Although R. squarrosus and R. subpinnatus have sometimes been considered varieties of a single species, particularly by botanists from the United States, studies using microsatellites show them to be separate. The two are often confused, however, and reports of R. squarrosus may sometimes refer to R. subpinnatus. Indeed, both R. subpinnatus and R. japonicus were originally described as infraspecific taxa within R. squarrosus.

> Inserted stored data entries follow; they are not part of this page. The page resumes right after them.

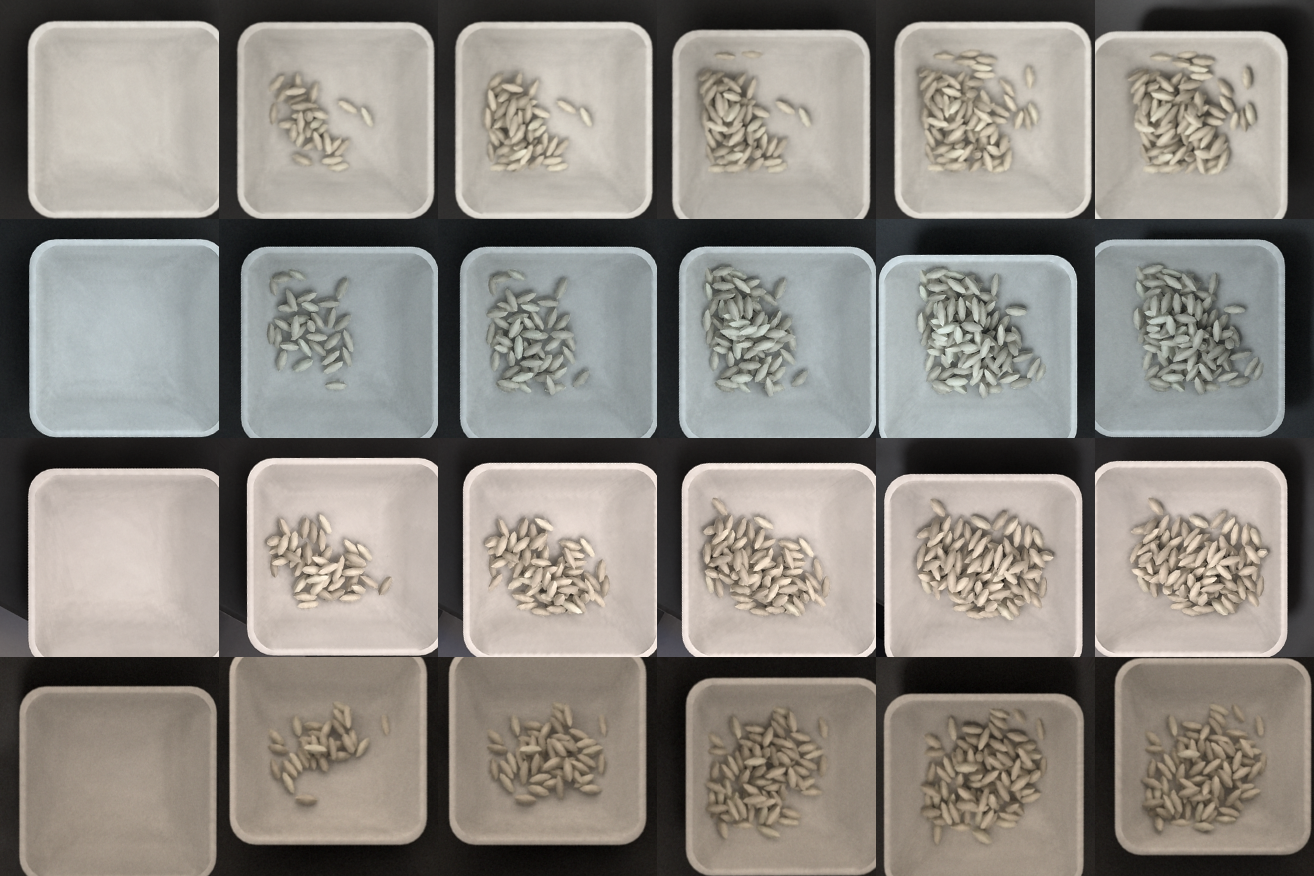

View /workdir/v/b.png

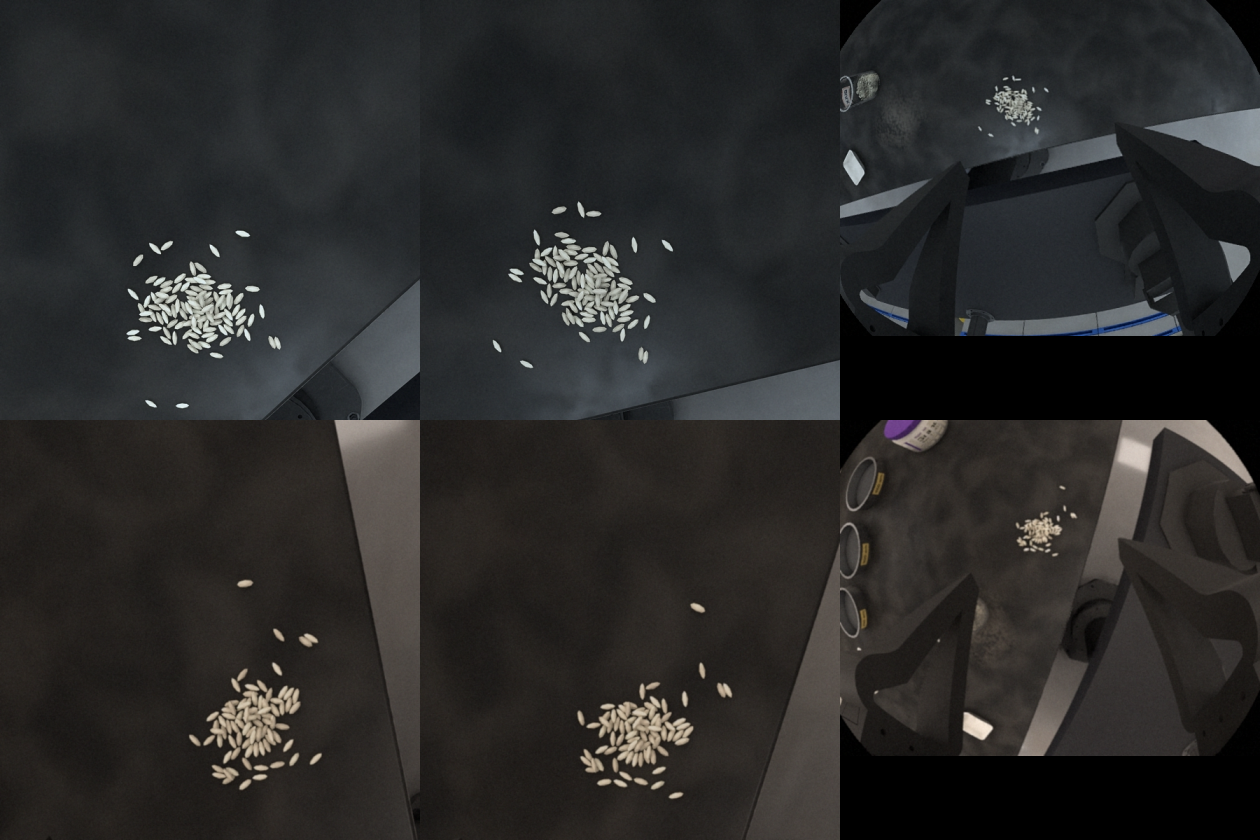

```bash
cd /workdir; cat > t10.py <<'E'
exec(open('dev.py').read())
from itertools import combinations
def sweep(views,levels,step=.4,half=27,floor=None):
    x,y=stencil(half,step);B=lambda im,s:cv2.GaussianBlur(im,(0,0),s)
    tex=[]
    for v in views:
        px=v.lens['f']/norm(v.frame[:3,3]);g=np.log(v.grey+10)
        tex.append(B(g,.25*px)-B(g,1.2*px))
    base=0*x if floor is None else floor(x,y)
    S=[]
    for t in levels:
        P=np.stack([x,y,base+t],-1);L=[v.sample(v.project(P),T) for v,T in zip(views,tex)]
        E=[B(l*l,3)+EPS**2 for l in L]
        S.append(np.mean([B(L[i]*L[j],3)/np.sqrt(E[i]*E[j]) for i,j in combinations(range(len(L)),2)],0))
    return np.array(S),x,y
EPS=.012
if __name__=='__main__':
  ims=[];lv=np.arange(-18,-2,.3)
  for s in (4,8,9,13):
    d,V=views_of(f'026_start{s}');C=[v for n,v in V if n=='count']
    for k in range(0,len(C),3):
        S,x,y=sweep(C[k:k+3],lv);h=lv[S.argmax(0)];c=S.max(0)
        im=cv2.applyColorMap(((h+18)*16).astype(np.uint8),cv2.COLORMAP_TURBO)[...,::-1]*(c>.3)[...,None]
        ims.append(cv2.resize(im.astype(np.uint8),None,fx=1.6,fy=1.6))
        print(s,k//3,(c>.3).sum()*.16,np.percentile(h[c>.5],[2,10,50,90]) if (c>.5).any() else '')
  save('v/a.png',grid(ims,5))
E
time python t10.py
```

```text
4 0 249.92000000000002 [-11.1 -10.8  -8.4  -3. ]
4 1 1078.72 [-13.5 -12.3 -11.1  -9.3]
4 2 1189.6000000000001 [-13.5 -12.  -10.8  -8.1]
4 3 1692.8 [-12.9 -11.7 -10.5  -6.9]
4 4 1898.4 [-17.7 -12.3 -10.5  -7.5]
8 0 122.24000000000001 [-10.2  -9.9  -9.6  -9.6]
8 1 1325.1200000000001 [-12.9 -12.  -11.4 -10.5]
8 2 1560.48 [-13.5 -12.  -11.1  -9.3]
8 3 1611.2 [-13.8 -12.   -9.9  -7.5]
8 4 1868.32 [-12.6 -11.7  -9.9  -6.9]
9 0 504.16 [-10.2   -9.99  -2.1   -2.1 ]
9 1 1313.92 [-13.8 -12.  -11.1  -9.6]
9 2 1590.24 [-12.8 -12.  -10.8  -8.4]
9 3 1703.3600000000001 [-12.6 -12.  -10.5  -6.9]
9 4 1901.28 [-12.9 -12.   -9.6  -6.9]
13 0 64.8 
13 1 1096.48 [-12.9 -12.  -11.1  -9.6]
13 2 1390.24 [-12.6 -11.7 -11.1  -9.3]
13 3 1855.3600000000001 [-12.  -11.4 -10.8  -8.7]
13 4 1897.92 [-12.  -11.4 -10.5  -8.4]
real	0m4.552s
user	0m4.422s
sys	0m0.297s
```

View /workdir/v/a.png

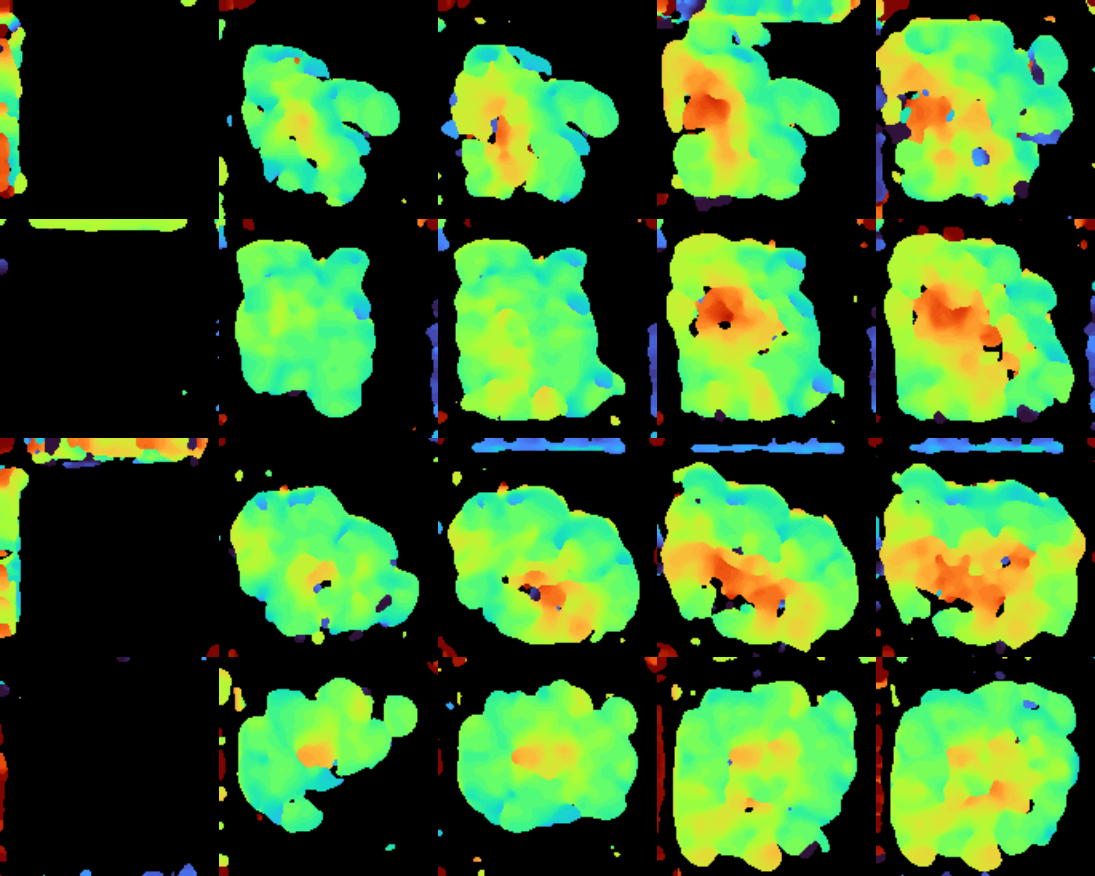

In contrast to R. triquetrus and R. loreus, R. squarrosus, R. subpinnatus and R. japonicus have leaves which are not pleated. R. squarrosus differs from R. japonicus in having a long point at the leaf tips, and from R. subpinnatus in the closer spacing of the leaves on the stem, such that the stem can only be seen through the bases of the leaves; in R. subpinnatus, parts of the stem are visible directly.

A new genus, Rhytidiastrum, has been proposed for a group of species including R. squarrosus and R. subpinnatus, but not R. triquetrus.

==Response to herbicide application==
In a study of the effect of the herbicide Asulam on moss growth, Rhytidiadelphus squarrosus was shown to have intermediate sensitivity to Asulam exposure.

==Etymology==
The genus name Rhytidiadelphus derives from the words Rhytidium and ἀδελφός (adelfós, brother), implying a close relationship to the genus Rhytidium. The specific epithet squarrosus refers to the leaves, which are squarrose, having a right-angled bend which causes the tips to extend away from the stem.